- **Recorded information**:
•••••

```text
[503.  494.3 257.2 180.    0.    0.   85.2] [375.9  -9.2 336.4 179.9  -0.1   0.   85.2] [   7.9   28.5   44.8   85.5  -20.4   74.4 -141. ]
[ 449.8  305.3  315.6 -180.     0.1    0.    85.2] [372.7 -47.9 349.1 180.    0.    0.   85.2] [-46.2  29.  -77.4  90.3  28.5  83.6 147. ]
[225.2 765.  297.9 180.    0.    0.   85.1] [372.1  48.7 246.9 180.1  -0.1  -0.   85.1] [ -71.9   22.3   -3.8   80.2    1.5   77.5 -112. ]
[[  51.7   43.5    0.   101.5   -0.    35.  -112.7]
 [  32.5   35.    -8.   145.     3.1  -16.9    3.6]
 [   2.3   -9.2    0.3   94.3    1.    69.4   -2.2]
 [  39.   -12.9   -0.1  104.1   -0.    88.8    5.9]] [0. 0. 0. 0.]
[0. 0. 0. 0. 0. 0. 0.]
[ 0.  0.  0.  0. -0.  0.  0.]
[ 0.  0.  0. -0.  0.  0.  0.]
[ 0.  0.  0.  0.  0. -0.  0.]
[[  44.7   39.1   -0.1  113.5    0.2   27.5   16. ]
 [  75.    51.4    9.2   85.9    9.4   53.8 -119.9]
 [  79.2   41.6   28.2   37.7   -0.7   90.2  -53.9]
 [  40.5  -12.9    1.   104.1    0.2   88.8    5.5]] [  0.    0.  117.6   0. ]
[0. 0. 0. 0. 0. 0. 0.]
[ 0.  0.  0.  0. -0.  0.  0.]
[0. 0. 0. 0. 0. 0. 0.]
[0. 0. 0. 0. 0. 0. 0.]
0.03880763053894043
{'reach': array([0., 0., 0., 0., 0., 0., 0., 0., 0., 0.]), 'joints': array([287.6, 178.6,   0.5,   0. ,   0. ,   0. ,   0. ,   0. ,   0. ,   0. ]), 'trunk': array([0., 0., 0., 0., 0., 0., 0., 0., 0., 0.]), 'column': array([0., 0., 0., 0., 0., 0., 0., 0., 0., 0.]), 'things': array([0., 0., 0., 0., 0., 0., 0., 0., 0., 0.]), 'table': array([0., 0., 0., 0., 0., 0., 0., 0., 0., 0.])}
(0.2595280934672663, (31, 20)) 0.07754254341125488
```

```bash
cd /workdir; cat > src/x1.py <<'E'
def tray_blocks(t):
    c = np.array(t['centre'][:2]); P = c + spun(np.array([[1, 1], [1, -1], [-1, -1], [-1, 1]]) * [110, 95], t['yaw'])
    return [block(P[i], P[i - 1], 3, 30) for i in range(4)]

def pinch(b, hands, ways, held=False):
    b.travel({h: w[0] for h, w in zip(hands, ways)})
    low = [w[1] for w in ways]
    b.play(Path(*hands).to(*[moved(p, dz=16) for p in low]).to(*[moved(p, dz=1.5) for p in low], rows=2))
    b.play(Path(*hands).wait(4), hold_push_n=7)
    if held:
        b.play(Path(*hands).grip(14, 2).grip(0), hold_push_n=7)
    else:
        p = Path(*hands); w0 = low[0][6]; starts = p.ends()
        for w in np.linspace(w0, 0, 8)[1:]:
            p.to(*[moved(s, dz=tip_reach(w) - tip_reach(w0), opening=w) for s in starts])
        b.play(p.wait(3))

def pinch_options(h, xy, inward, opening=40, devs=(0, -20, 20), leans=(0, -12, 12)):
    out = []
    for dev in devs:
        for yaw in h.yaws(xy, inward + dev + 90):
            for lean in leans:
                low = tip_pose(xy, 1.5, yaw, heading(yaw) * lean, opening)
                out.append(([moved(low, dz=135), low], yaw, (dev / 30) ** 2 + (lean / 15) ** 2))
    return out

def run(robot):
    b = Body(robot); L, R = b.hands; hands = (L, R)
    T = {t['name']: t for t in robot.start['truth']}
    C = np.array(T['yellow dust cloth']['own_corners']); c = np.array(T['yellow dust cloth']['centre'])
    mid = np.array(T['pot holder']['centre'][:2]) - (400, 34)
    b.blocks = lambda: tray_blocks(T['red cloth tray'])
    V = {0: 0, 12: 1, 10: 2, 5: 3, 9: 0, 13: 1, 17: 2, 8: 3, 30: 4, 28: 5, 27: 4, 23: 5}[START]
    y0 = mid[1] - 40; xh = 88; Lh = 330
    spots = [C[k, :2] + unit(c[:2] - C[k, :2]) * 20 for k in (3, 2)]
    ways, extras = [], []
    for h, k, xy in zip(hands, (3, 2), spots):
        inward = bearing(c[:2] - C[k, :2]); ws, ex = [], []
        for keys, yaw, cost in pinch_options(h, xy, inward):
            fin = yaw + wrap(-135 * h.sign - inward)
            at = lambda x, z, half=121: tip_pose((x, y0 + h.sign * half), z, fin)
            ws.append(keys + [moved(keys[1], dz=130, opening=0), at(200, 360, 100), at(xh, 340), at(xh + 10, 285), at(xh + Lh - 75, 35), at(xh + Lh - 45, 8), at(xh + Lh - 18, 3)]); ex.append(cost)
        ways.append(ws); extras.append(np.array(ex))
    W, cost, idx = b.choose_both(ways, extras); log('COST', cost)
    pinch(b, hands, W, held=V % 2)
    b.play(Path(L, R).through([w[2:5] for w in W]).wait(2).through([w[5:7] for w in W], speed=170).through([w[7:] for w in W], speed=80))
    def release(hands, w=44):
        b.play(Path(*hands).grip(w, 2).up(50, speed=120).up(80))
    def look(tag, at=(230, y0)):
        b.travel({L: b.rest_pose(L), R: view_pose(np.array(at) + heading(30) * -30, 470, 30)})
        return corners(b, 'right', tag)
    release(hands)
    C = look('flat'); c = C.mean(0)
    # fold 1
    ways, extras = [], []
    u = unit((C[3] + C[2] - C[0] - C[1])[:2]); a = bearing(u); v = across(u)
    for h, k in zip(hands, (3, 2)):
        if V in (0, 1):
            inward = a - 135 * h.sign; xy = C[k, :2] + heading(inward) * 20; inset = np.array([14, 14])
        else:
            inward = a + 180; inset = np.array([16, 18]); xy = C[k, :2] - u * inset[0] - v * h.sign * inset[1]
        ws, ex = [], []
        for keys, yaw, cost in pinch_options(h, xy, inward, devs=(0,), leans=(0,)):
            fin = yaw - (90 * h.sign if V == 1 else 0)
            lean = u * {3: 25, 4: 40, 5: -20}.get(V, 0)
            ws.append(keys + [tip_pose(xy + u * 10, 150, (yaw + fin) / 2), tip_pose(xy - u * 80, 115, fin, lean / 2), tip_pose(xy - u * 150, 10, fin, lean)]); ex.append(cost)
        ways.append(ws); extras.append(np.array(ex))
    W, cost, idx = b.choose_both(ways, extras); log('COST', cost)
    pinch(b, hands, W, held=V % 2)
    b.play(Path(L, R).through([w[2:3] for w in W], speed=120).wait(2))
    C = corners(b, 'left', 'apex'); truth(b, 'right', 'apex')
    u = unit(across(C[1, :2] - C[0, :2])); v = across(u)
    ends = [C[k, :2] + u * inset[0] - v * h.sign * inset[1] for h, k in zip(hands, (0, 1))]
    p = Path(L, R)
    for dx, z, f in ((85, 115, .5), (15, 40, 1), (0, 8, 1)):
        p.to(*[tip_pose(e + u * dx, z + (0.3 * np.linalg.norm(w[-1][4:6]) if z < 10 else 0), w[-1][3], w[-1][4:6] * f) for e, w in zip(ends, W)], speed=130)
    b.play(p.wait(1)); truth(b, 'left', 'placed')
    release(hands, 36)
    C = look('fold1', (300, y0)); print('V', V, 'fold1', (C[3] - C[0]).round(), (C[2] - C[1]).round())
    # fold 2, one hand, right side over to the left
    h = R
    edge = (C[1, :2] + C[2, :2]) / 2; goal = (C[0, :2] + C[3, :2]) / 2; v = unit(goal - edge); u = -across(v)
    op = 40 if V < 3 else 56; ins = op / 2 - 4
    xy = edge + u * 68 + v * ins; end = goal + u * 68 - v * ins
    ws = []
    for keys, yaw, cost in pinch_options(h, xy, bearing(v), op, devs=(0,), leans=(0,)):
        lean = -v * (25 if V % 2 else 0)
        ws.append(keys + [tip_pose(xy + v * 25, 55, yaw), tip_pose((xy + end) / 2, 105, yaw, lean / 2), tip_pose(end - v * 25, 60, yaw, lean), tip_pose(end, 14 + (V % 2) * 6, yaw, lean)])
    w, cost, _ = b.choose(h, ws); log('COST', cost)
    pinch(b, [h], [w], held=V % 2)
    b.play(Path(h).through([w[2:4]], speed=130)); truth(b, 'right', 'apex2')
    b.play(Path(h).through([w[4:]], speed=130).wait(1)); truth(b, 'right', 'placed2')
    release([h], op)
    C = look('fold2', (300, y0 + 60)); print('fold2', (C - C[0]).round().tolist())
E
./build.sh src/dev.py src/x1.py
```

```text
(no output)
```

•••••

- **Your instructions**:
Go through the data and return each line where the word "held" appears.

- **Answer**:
def pinch(b, hands, ways, held=False):
    if held:
    pinch(b, hands, W, held=V % 2)
    pinch(b, hands, W, held=V % 2)
    pinch(b, [h], [w], held=V % 2)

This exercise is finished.